A bull case for fintech venture capital

Image source: Pexels/Michelangelo Buonarroti

The longest bull market in history began in March 2009 and ended about 13 years later at the start of 2022.

While this primarily refers to public stock markets which rose year after year after the financial crisis the fall of approx. 50 percent in 2008, followed an ever-increasing phenomenon of venture capital financing of private startups. No category benefited more from this explosion of cheap money than fintech.

With the world in the grip of rising interest rates, sky-high inflation and a series of geopolitical disputes, is the party over?

The latest data indicate a large decline. In the first six months of 2022, venture capital investment in UK fintech companies fell to $9.6 billion, a reduction of two-thirds compared to the same period in 2021, according to data from KPMG.

For fintech, however, a long-term secular growth story may still play out.

The argument is that fintech can become, as biotechnology did for pharmaceutical and healthcare companies in the 1980s and 1990s, and still is today, an outsourced innovation market as well as a platform for new businesses to grow very quickly and replace creaky and inefficient incumbents.

This will mean a dual role in providing mainstream M&A targets for banks and other financial institutions, as well as IPOs for prominent success stories.

The data point that should give investors real reason to get excited about this trend is looking at how much global financial players are spending on digital transformation, says Time Levene, CEO of Augmentum Fintech, a UK-listed venture capital firm.

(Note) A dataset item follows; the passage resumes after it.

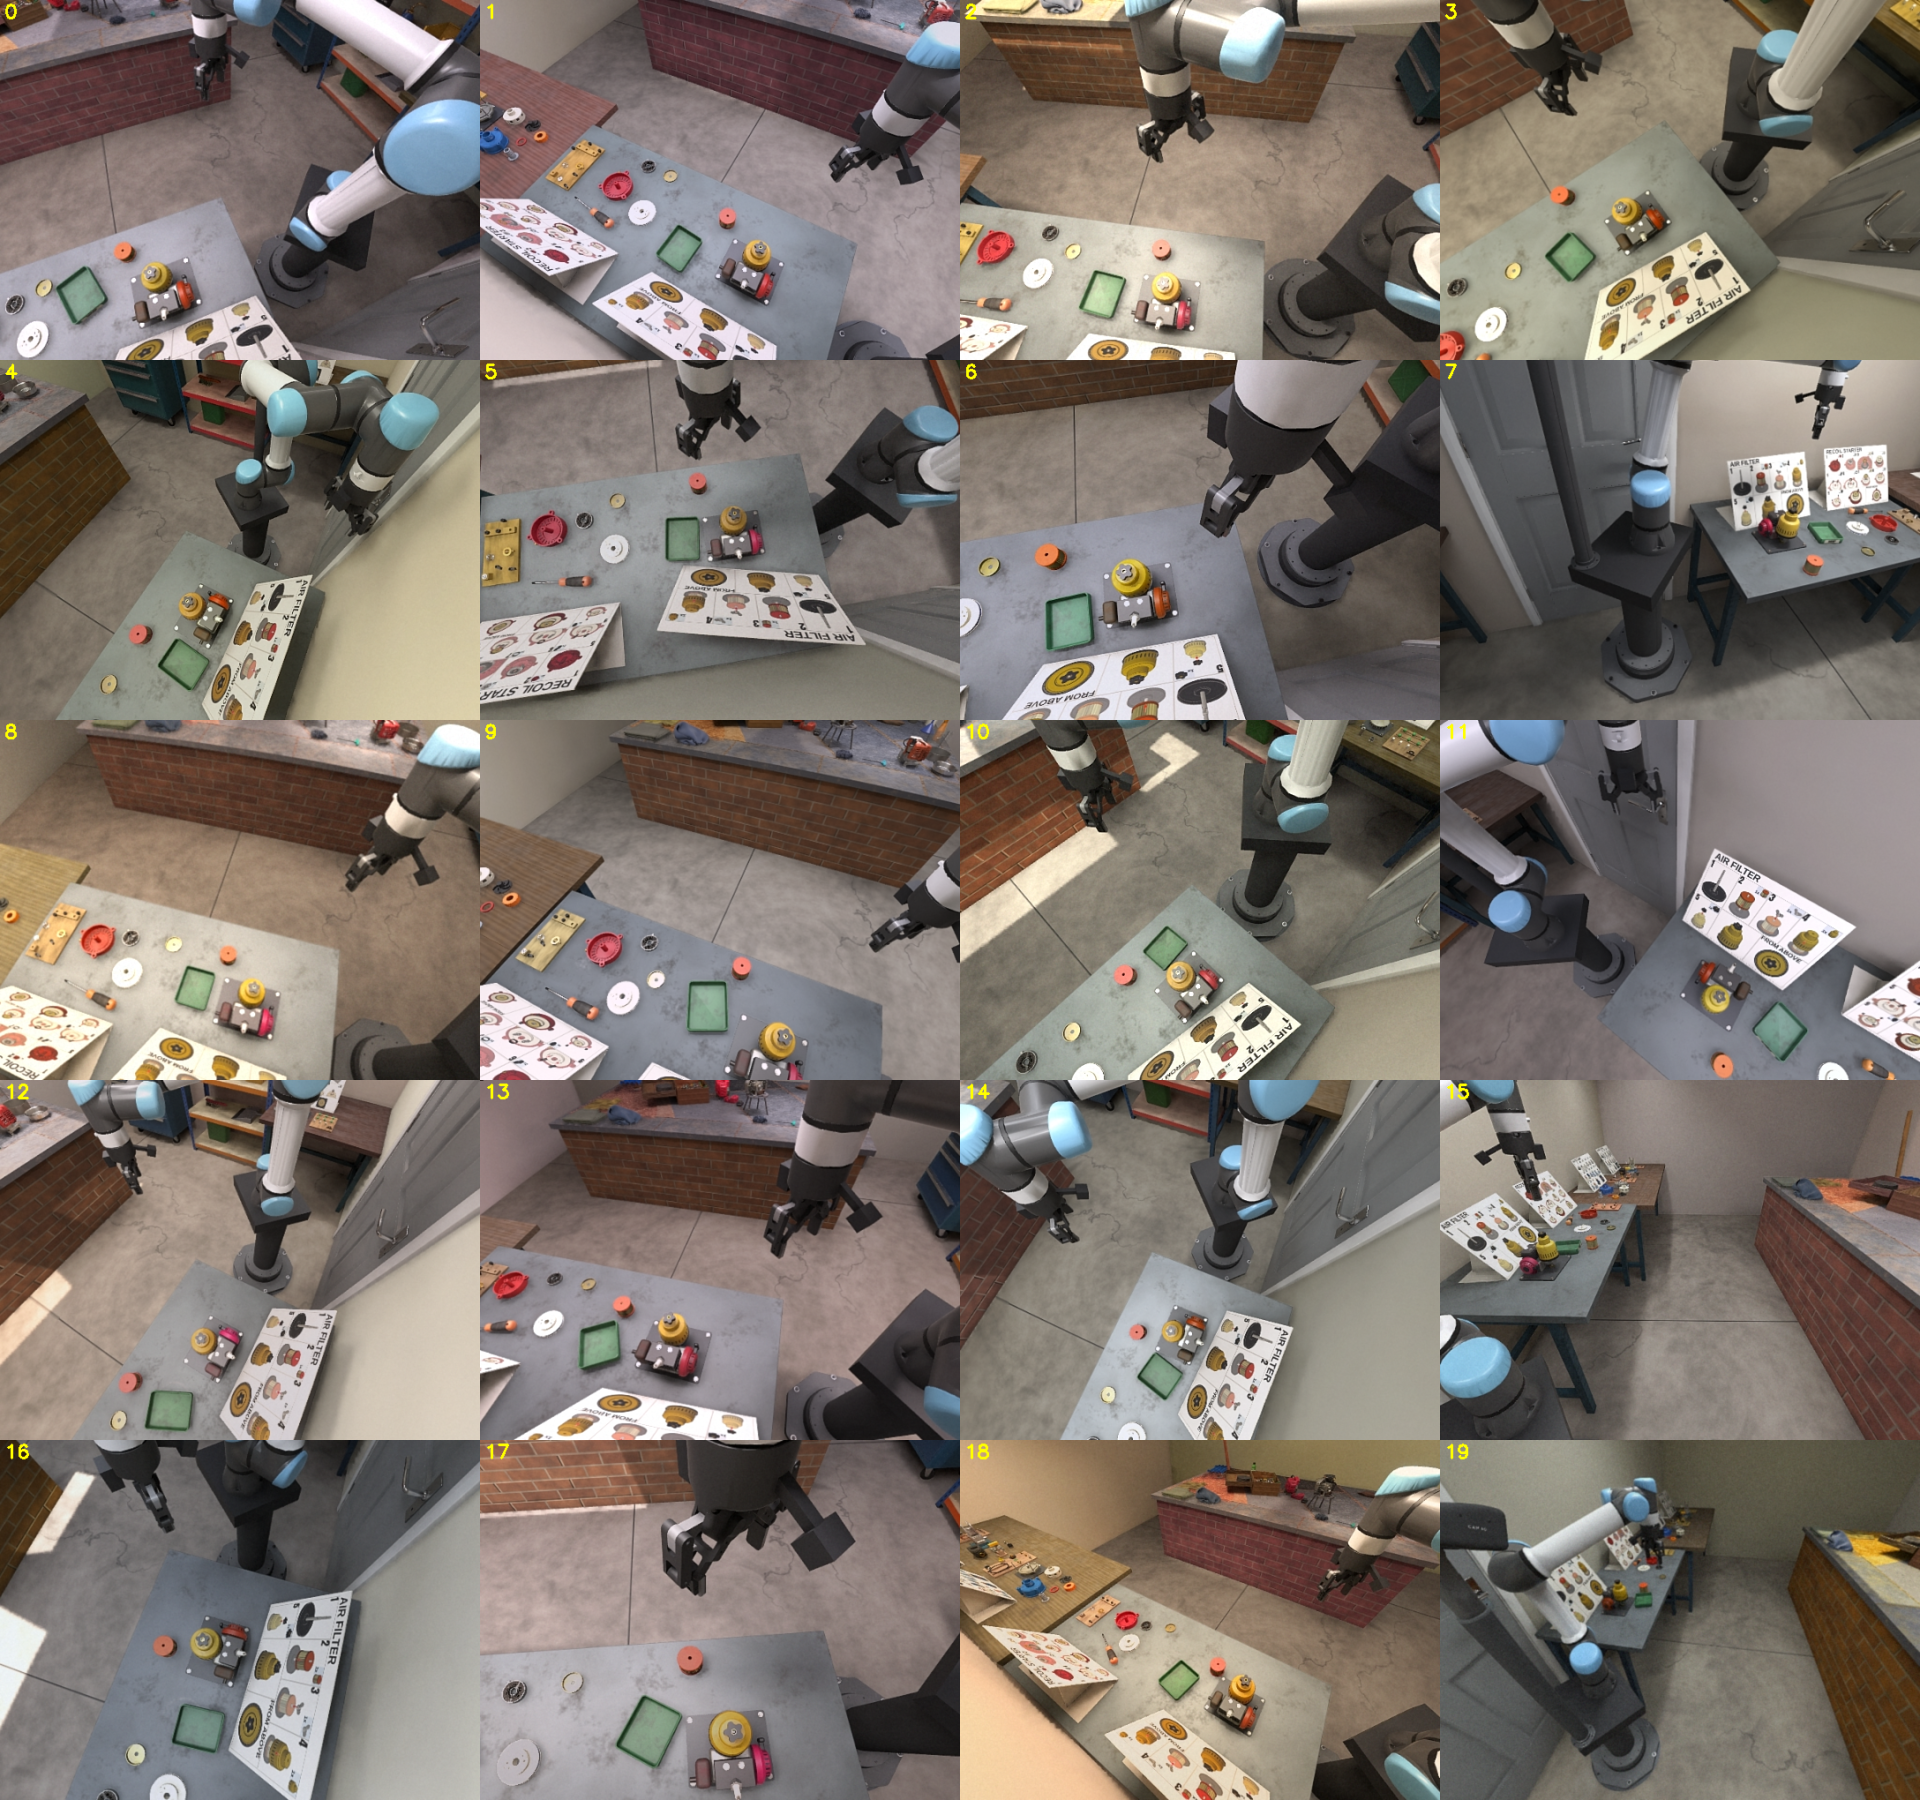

More specifically, how much of the digital transformation cost is spent on existing legacy infrastructure versus banks building their own new infrastructure?

“They spend hundreds of billions of dollars a year globally, much of which is burned inefficiently,” Levene said at an AltFi webinar last week.

“There is a recognition … by the global financial institutions that they cannot solve all their problems from within. They are actively looking for external solutions,” he added.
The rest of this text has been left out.